To repeat, these constitutional doubts are unnecessary. Rather, there is good reason not to bring the state's handling of private property seized for evidence prematurely into the complex constitutional formulas of taking and of just compensation, where it would be beyond legislative change, when there is in fact a legislative policy adequate to this case. ORS 133.623 to 133.663 provide for the return or restoration of seized property to the person whom the court finds to be entitled to its rightful possession. Assuming that a movant establishes a right to possession, the court may postpone execution of an order to return the property only "until such time as the things in question need no longer remain available for evidentiary use." ORS 133.653.

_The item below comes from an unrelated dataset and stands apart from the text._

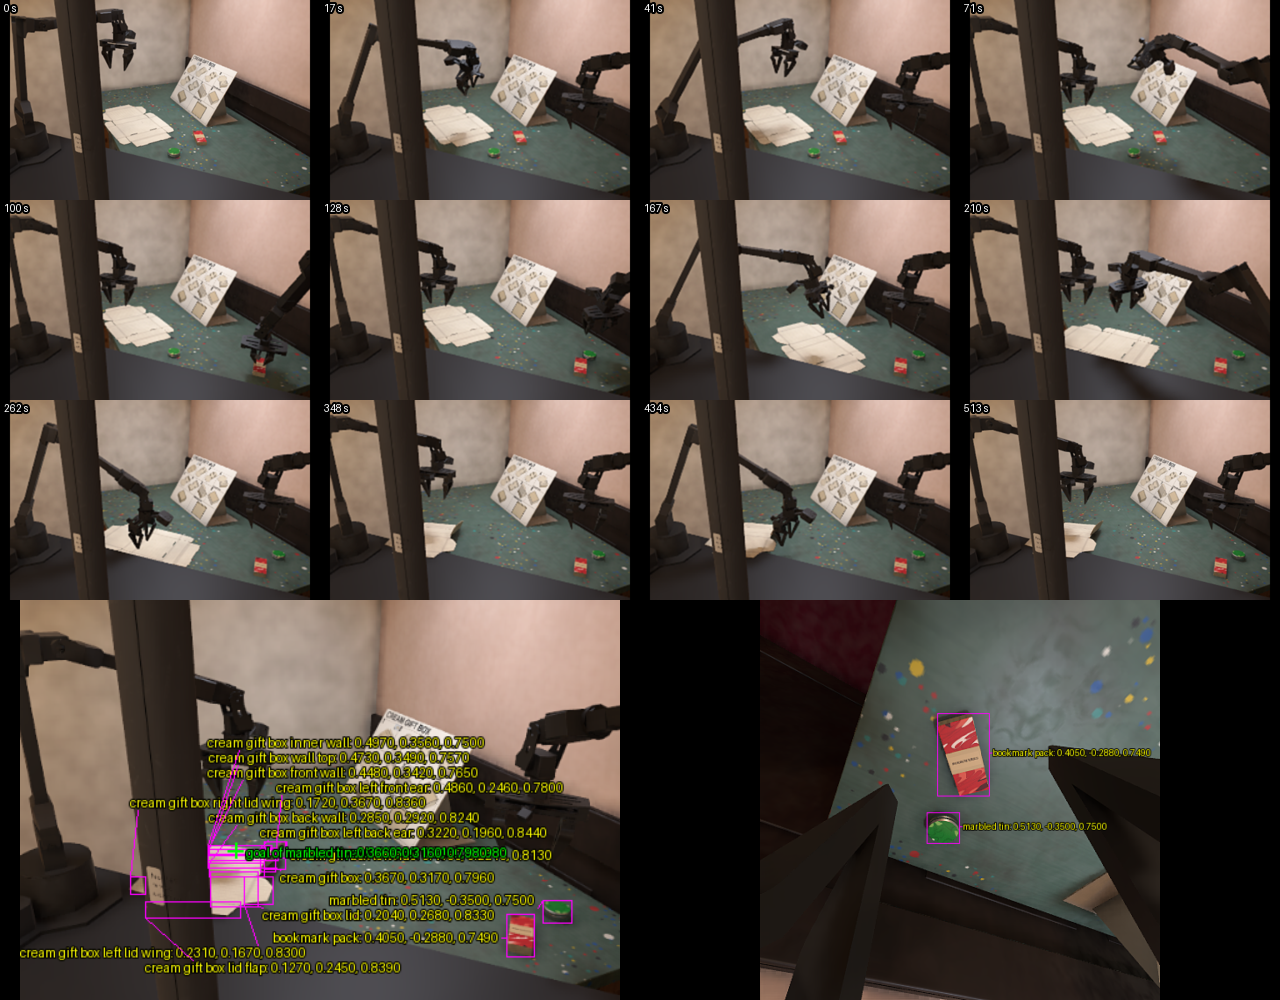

The statutes leave no doubt that the State of Oregon intends to respect the property interests of persons whose property it needs for evidentiary use. They also leave no doubt that the legislature intended valuable items of lawfully owned property to be returned or restored to the "rightful" possession of their owners essentially in the same form or condition in which the state took them. The majority discusses at length that "restore" in the statutes means "give back" rather than "repair," as if that disposed of the issue, but plaintiffs do not rest their claim on the meaning of "restore": "This argument misses the point of the statutes, which is that the State must give back what it takes, when no longer needed as evidence." The state would hardly argue that, if it took someone's live animal for evidentiary use, the state would satisfy the statutes if it returned a dead carcass. Nor can the state reasonably argue that when it seizes an operating vehicle, it has satisfied the statutes if it returns the dismantled pieces of the vehicle without an engine, wheels, or in this case, without a roof, windshield and other parts.

The statutes do not expressly prescribe the remedy for failure to return or restore property to its rightful owner. But the implicit remedy is that which is appropriate to other failures to return another's property. It does not arise from contract or tort. The question is not whether the legislature prescribed payment of "damages," as the majority puts it. Payment is not a sanction for having done something wrong; it is simply the cost of setting things right, of putting the property owner as nearly as practicable into the same position as if the state had given back his or her property unharmed. The object of the statutes is to avoid loss to the owner, not to judge the lawfulness or reasonableness of the officers' actions, which in this case are stipulated to have been reasonable.[3] The statutory scheme for return of property was not meant to turn into another form of review of police action.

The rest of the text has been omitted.